ONE in four Irish mums are in the dark about Vitamin D — in a recent survey, 25% admitted “not knowing anything” about the vitamin.

Most of the 500 mums surveyed (83%) reported concern about their children getting enough vitamin D, while 68% are also concerned about getting adequate amounts themselves. 

On a positive note, four in 10 believe vitamin D is the most important vitamin for their overall health.

Awareness of vitamin D’s importance is growing, says nutritionist Claire McGartland. 

She believes the gap in public knowledge is around how to get the vitamin — 42% of mums don’t know what foods contain it. 

Many incorrectly assume fruit (bananas 14%, apples seven percent), beans (17%) and dark chocolate (14%) are good sources.
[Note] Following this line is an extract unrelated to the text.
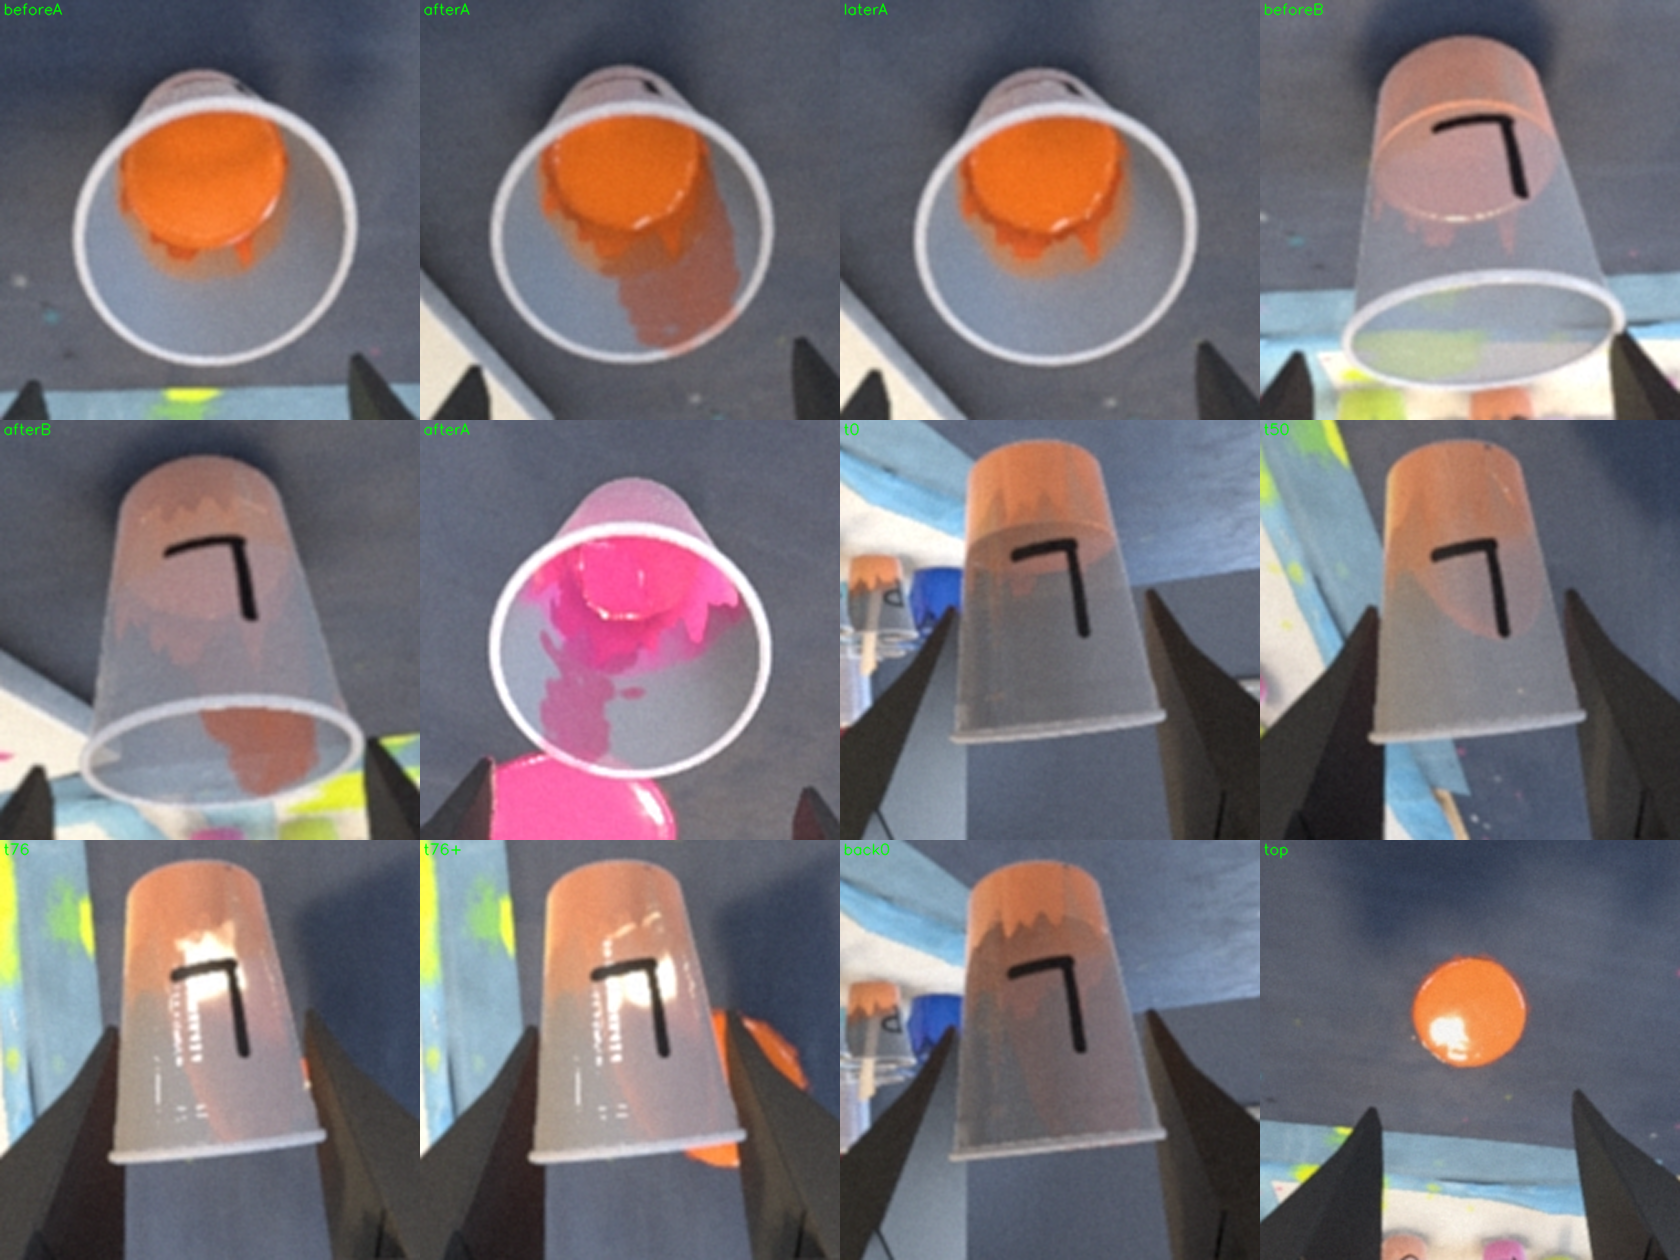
This knowledge deficit doesn’t surprise McGartland, who says the sunshine vitamin is difficult to understand when it comes to food sources.

“People are used to hearing about how vitamin-rich fruits and vegetables are, so they expect vitamin D to be there too. Very few foods contain it naturally, apart from oily fish and eggs.”

Almost 60% of those surveyed admit they find it difficult to incorporate vitamin D into their children’s diet. 

There’s no doubt incorporating vitamin D into the diet from natural sources is challenging, particularly in the case of children’s diets, says McGartland.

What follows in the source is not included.